The people that really lost out to the legacy of Margaret Thatcher were left-wing voters. Resuscitated back to life by Tony Blair in its horrific neoliberal guise, and starved of direction and courage under the leadership of Brown and Miliband, Labour may have recovered electorally since the days of Thatcher, but it is no longer a comfortable home for left-wing voters. It has allowed itself to become a slightly muted version of the Tories, rather than a strong, progressive voice of change. By pandering to populist rhetoric it has not only done irreparable damage to itself, but to British politics as a whole.
There's no point in voting if there are no alternatives, and sadly Labour ceased to be that some time ago. Tuition fees and privatising the NHS? Labour introduced them. Benefits caps and spending cuts? Labour will match them. Environmental concerns? No, Labour doesn't have a clue either...
The fall-out from Labours lurch to the Right has been a dishevelled and disorientated Left, comprised mainly of small, bickering, and constantly fragmenting parties that have 'socialist' or 'workers' in the title somewhere (or both). The Left quite frankly has been left crippled- but not any longer.
The Green Party conference this year has a peculiar feel to it for a party of such a relatively humble position in British politics. It is an air of hope. The Greens have arrived in the run up to next May with an impressive range and depth of policy, carefully costed, democratically decided, and audaciously alternative. Natalie Bennett was very clear in her conference-opening speech- the Greens are positioning themselves firmly as THE party of the left, directly challenging Labour. Stating that 'inequality is economically unsustainable' their leader has made it clear that the Greens scope has flourished far beyond just environmental concerns.
Shahrar Ali's (the Greens new Deputy Leader with enough charisma to make Boris and Farage look about as popular as a Union Jack in Holyrood) speech on prejudice and the direction of the party was met with astounding applause. His "you don't need to be black to fight prejudice, just Green" approach clearly places the Green Party at the heart of the fight for liberating minority groups and making politics and society work for everyone, not just a privileged few.
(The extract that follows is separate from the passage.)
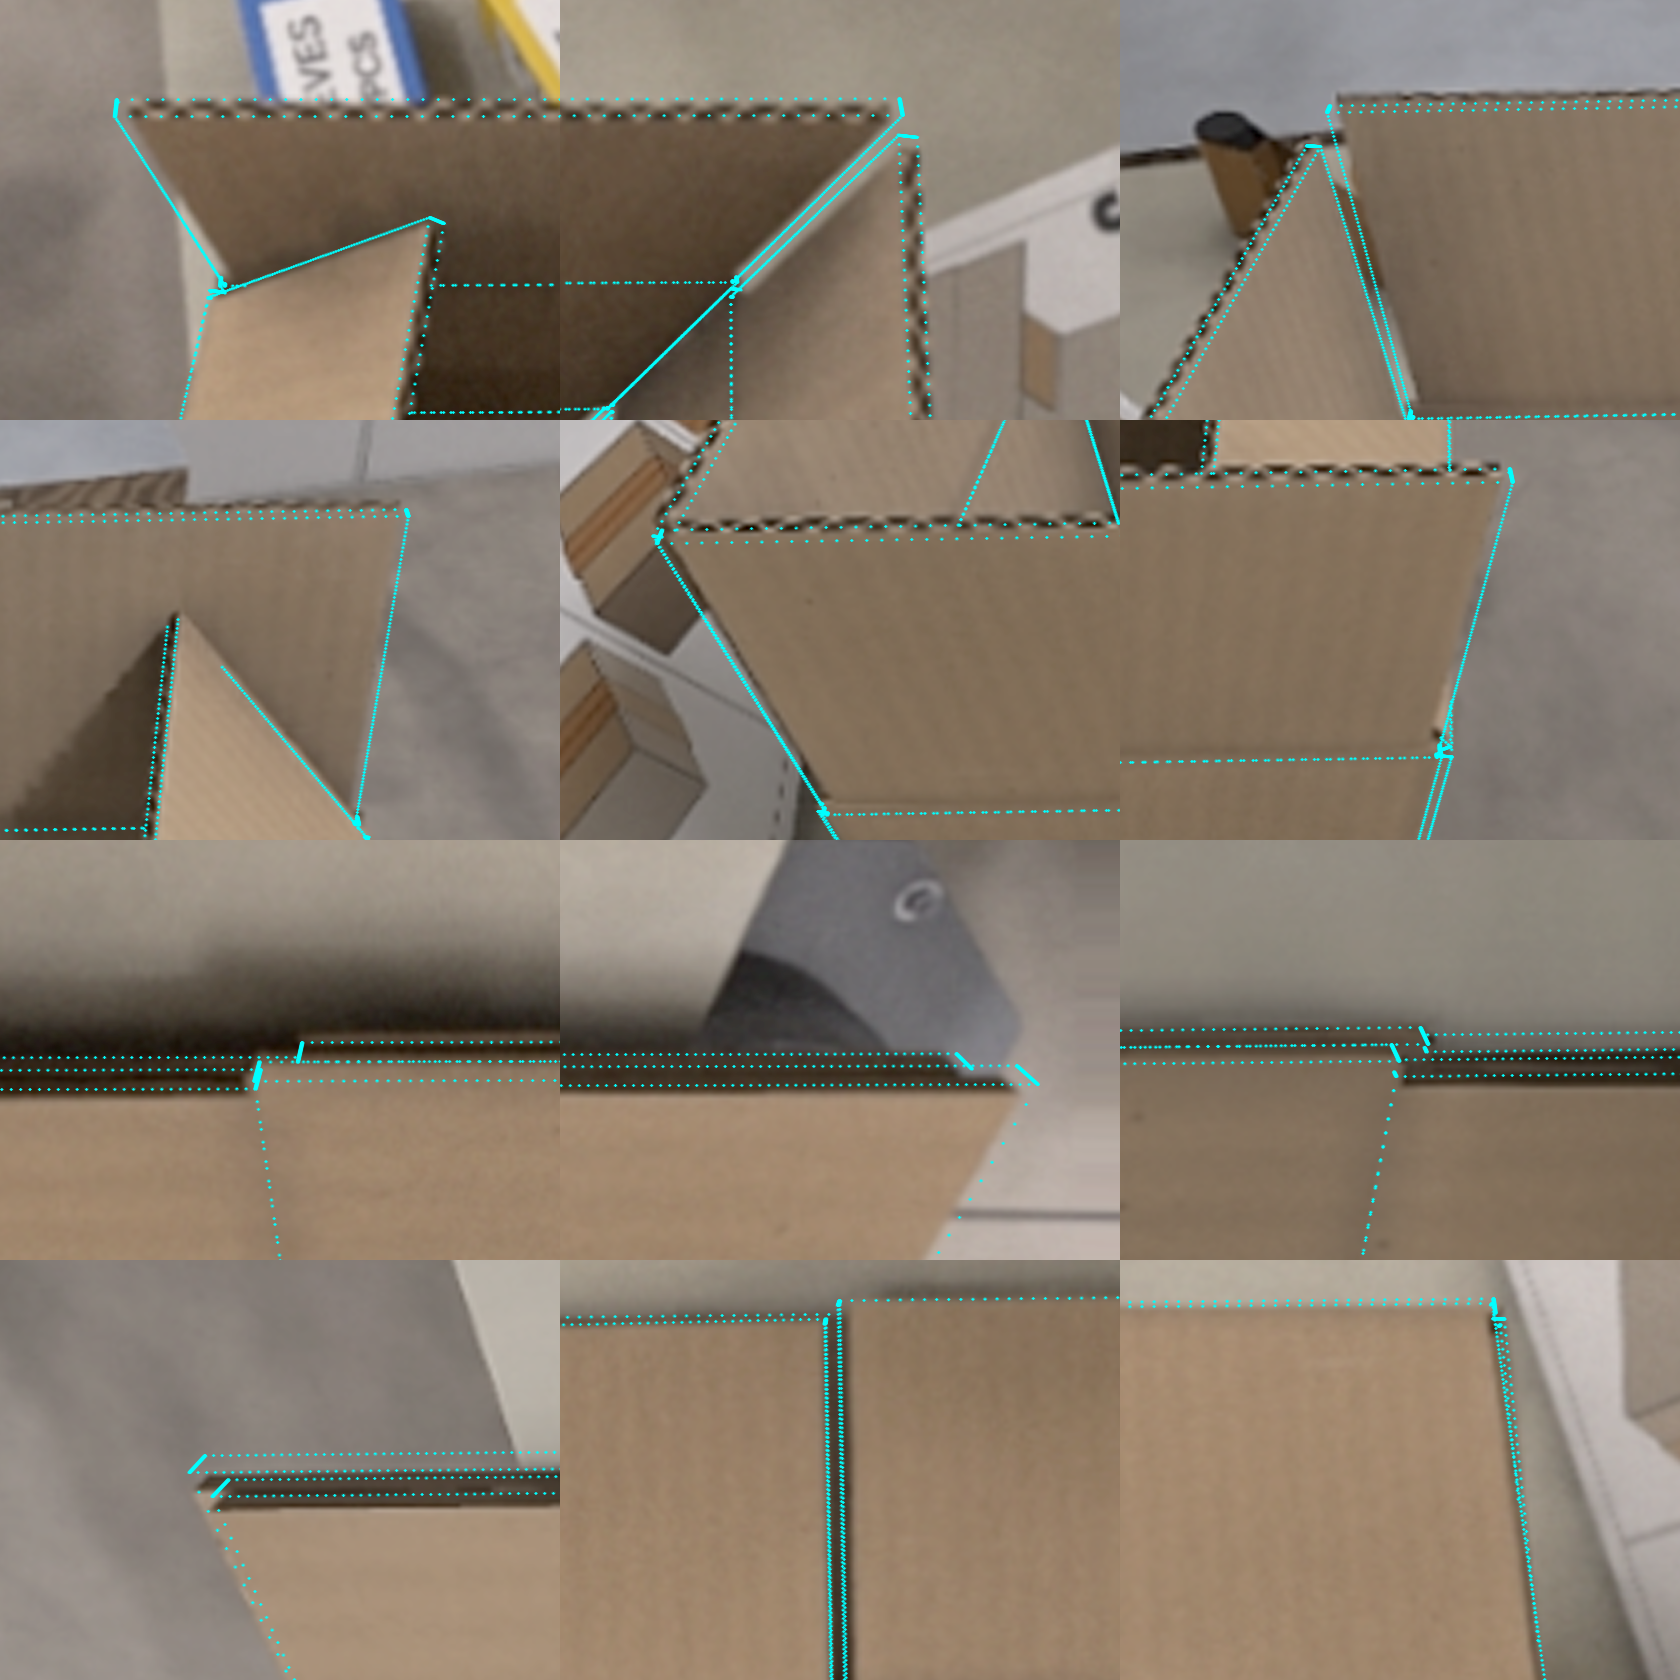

Amelia Womack, the second newly elected Deputy Leader, is perhaps the first politician in decades that seems to have a hope at combatting the yawning chasm that has opened up between young people and politics. Being a Young Green herself, she is a shining example that the Greens are committed to empowering younger generations, rather than hold them at arms-length. The Green Party understand that (in Amelia's words) 'young people are central to any vision of the future'. By seeking to remove the burden of tuition fees, ensuring there is fair pay on campus', and encouraging young people to get unionised, the Greens are clearly fighting for a demographic that has been consistently ignored and betrayed by politics.
They refuse to allow the mistakes of the past perpetrated by the financial and political elite be paid for by the poor- instead they are providing a bold vision of restructuring society so that it works for the 99% instead of the 1%. Policies such as a wealth tax, a £10 an hour minimum wage (for ALL ages) and supporting the 'Robin Hood' financial tax send out a clear message- enough is enough. For too long has inequality and protected privilege been allowed to run rampant in our society, like a bull in a china shop. The time for change is here and British politics finally has a party with the courage to fight for it.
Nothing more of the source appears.